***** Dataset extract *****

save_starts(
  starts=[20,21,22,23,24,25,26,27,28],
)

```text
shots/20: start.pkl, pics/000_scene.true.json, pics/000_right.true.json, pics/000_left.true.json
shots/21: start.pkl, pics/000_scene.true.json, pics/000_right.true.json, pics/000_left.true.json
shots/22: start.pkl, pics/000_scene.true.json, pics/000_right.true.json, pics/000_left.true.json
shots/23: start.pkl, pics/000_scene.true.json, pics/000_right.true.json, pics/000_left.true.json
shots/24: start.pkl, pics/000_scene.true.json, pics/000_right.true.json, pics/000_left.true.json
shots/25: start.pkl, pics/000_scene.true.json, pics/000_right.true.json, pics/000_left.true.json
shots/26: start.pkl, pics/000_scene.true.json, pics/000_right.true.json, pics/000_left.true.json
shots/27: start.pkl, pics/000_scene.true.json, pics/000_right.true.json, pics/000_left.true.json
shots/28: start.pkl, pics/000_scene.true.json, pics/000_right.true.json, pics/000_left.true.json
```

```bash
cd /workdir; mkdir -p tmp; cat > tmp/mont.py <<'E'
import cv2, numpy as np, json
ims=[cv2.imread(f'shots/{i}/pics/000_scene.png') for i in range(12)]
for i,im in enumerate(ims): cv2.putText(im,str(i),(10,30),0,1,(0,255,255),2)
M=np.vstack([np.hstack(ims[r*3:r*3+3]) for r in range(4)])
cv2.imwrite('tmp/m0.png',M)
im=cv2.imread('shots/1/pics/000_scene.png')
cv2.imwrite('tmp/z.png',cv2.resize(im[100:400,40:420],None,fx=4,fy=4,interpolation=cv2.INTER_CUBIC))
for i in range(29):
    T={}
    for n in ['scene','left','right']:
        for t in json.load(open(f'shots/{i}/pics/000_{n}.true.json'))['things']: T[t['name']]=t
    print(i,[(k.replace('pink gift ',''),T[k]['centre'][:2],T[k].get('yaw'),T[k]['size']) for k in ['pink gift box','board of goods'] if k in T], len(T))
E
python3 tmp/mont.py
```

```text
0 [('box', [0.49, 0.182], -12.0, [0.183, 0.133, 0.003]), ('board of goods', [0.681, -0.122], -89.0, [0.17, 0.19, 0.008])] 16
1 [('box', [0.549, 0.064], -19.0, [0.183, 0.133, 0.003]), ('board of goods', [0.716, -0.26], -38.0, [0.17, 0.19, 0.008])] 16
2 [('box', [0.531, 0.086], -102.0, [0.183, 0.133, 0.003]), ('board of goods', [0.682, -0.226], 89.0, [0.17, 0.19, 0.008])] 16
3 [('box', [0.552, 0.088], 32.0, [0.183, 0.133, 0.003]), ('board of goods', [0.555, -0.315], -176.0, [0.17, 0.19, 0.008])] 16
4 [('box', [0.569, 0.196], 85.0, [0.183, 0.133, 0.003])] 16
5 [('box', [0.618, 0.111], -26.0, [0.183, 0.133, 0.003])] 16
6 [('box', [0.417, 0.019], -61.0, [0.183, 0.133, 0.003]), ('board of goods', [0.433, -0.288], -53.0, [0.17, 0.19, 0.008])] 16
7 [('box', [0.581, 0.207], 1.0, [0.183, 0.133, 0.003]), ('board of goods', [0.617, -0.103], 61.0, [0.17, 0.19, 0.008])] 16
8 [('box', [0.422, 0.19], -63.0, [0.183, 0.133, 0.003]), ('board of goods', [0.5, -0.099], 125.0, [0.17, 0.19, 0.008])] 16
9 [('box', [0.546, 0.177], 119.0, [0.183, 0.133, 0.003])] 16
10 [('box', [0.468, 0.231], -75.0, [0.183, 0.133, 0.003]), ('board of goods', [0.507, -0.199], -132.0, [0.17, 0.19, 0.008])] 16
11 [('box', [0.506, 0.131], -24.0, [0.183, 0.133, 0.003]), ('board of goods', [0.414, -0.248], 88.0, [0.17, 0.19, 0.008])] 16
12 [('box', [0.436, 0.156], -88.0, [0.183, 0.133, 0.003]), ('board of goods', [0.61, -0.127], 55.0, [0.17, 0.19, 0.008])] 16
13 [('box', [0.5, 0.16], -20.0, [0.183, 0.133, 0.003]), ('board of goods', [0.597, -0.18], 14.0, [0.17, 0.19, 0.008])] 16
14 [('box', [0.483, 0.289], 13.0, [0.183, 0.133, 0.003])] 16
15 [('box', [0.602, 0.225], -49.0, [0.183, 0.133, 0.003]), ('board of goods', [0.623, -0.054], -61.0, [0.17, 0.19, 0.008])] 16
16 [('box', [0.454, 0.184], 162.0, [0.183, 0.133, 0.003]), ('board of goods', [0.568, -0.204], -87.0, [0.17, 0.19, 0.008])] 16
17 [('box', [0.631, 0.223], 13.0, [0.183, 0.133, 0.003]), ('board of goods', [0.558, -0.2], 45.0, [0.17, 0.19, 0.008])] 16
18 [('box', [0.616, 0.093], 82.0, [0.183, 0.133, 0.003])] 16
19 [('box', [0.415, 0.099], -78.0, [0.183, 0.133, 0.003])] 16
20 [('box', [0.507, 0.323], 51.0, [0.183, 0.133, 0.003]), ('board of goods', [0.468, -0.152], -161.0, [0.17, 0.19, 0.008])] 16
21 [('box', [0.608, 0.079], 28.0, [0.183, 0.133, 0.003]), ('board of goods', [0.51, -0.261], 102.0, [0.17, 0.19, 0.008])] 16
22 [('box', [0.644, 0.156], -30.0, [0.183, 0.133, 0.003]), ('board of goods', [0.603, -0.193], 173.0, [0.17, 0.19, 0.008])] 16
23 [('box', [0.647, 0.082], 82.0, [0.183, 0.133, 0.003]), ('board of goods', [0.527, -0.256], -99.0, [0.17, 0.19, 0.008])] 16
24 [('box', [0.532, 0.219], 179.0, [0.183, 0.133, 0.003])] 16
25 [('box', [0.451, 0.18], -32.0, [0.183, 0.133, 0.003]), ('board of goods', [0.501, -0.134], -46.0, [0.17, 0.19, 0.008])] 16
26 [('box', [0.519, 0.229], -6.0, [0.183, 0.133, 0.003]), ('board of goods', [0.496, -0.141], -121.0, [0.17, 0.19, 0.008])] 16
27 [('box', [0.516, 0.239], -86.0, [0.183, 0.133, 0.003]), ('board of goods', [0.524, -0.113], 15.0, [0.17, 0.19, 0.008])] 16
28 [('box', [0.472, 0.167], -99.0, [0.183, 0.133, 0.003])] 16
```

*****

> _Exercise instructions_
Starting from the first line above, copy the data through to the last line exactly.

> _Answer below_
save_starts(
  starts=[20,21,22,23,24,25,26,27,28],
)

```text
shots/20: start.pkl, pics/000_scene.true.json, pics/000_right.true.json, pics/000_left.true.json
shots/21: start.pkl, pics/000_scene.true.json, pics/000_right.true.json, pics/000_left.true.json
shots/22: start.pkl, pics/000_scene.true.json, pics/000_right.true.json, pics/000_left.true.json
shots/23: start.pkl, pics/000_scene.true.json, pics/000_right.true.json, pics/000_left.true.json
shots/24: start.pkl, pics/000_scene.true.json, pics/000_right.true.json, pics/000_left.true.json
shots/25: start.pkl, pics/000_scene.true.json, pics/000_right.true.json, pics/000_left.true.json
shots/26: start.pkl, pics/000_scene.true.json, pics/000_right.true.json, pics/000_left.true.json
shots/27: start.pkl, pics/000_scene.true.json, pics/000_right.true.json, pics/000_left.true.json
shots/28: start.pkl, pics/000_scene.true.json, pics/000_right.true.json, pics/000_left.true.json
```

```bash
cd /workdir; mkdir -p tmp; cat > tmp/mont.py <<'E'
import cv2, numpy as np, json
ims=[cv2.imread(f'shots/{i}/pics/000_scene.png') for i in range(12)]
for i,im in enumerate(ims): cv2.putText(im,str(i),(10,30),0,1,(0,255,255),2)
M=np.vstack([np.hstack(ims[r*3:r*3+3]) for r in range(4)])
cv2.imwrite('tmp/m0.png',M)
im=cv2.imread('shots/1/pics/000_scene.png')
cv2.imwrite('tmp/z.png',cv2.resize(im[100:400,40:420],None,fx=4,fy=4,interpolation=cv2.INTER_CUBIC))
for i in range(29):
    T={}
    for n in ['scene','left','right']:
        for t in json.load(open(f'shots/{i}/pics/000_{n}.true.json'))['things']: T[t['name']]=t
    print(i,[(k.replace('pink gift ',''),T[k]['centre'][:2],T[k].get('yaw'),T[k]['size']) for k in ['pink gift box','board of goods'] if k in T], len(T))
E
python3 tmp/mont.py
```

```text
0 [('box', [0.49, 0.182], -12.0, [0.183, 0.133, 0.003]), ('board of goods', [0.681, -0.122], -89.0, [0.17, 0.19, 0.008])] 16
1 [('box', [0.549, 0.064], -19.0, [0.183, 0.133, 0.003]), ('board of goods', [0.716, -0.26], -38.0, [0.17, 0.19, 0.008])] 16
2 [('box', [0.531, 0.086], -102.0, [0.183, 0.133, 0.003]), ('board of goods', [0.682, -0.226], 89.0, [0.17, 0.19, 0.008])] 16
3 [('box', [0.552, 0.088], 32.0, [0.183, 0.133, 0.003]), ('board of goods', [0.555, -0.315], -176.0, [0.17, 0.19, 0.008])] 16
4 [('box', [0.569, 0.196], 85.0, [0.183, 0.133, 0.003])] 16
5 [('box', [0.618, 0.111], -26.0, [0.183, 0.133, 0.003])] 16
6 [('box', [0.417, 0.019], -61.0, [0.183, 0.133, 0.003]), ('board of goods', [0.433, -0.288], -53.0, [0.17, 0.19, 0.008])] 16
7 [('box', [0.581, 0.207], 1.0, [0.183, 0.133, 0.003]), ('board of goods', [0.617, -0.103], 61.0, [0.17, 0.19, 0.008])] 16
8 [('box', [0.422, 0.19], -63.0, [0.183, 0.133, 0.003]), ('board of goods', [0.5, -0.099], 125.0, [0.17, 0.19, 0.008])] 16
9 [('box', [0.546, 0.177], 119.0, [0.183, 0.133, 0.003])] 16
10 [('box', [0.468, 0.231], -75.0, [0.183, 0.133, 0.003]), ('board of goods', [0.507, -0.199], -132.0, [0.17, 0.19, 0.008])] 16
11 [('box', [0.506, 0.131], -24.0, [0.183, 0.133, 0.003]), ('board of goods', [0.414, -0.248], 88.0, [0.17, 0.19, 0.008])] 16
12 [('box', [0.436, 0.156], -88.0, [0.183, 0.133, 0.003]), ('board of goods', [0.61, -0.127], 55.0, [0.17, 0.19, 0.008])] 16
13 [('box', [0.5, 0.16], -20.0, [0.183, 0.133, 0.003]), ('board of goods', [0.597, -0.18], 14.0, [0.17, 0.19, 0.008])] 16
14 [('box', [0.483, 0.289], 13.0, [0.183, 0.133, 0.003])] 16
15 [('box', [0.602, 0.225], -49.0, [0.183, 0.133, 0.003]), ('board of goods', [0.623, -0.054], -61.0, [0.17, 0.19, 0.008])] 16
16 [('box', [0.454, 0.184], 162.0, [0.183, 0.133, 0.003]), ('board of goods', [0.568, -0.204], -87.0, [0.17, 0.19, 0.008])] 16
17 [('box', [0.631, 0.223], 13.0, [0.183, 0.133, 0.003]), ('board of goods', [0.558, -0.2], 45.0, [0.17, 0.19, 0.008])] 16
18 [('box', [0.616, 0.093], 82.0, [0.183, 0.133, 0.003])] 16
19 [('box', [0.415, 0.099], -78.0, [0.183, 0.133, 0.003])] 16
20 [('box', [0.507, 0.323], 51.0, [0.183, 0.133, 0.003]), ('board of goods', [0.468, -0.152], -161.0, [0.17, 0.19, 0.008])] 16
21 [('box', [0.608, 0.079], 28.0, [0.183, 0.133, 0.003]), ('board of goods', [0.51, -0.261], 102.0, [0.17, 0.19, 0.008])] 16
22 [('box', [0.644, 0.156], -30.0, [0.183, 0.133, 0.003]), ('board of goods', [0.603, -0.193], 173.0, [0.17, 0.19, 0.008])] 16
23 [('box', [0.647, 0.082], 82.0, [0.183, 0.133, 0.003]), ('board of goods', [0.527, -0.256], -99.0, [0.17, 0.19, 0.008])] 16
24 [('box', [0.532, 0.219], 179.0, [0.183, 0.133, 0.003])] 16
25 [('box', [0.451, 0.18], -32.0, [0.183, 0.133, 0.003]), ('board of goods', [0.501, -0.134], -46.0, [0.17, 0.19, 0.008])] 16
26 [('box', [0.519, 0.229], -6.0, [0.183, 0.133, 0.003]), ('board of goods', [0.496, -0.141], -121.0, [0.17, 0.19, 0.008])] 16
27 [('box', [0.516, 0.239], -86.0, [0.183, 0.133, 0.003]), ('board of goods', [0.524, -0.113], 15.0, [0.17, 0.19, 0.008])] 16
28 [('box', [0.472, 0.167], -99.0, [0.183, 0.133, 0.003])] 16
```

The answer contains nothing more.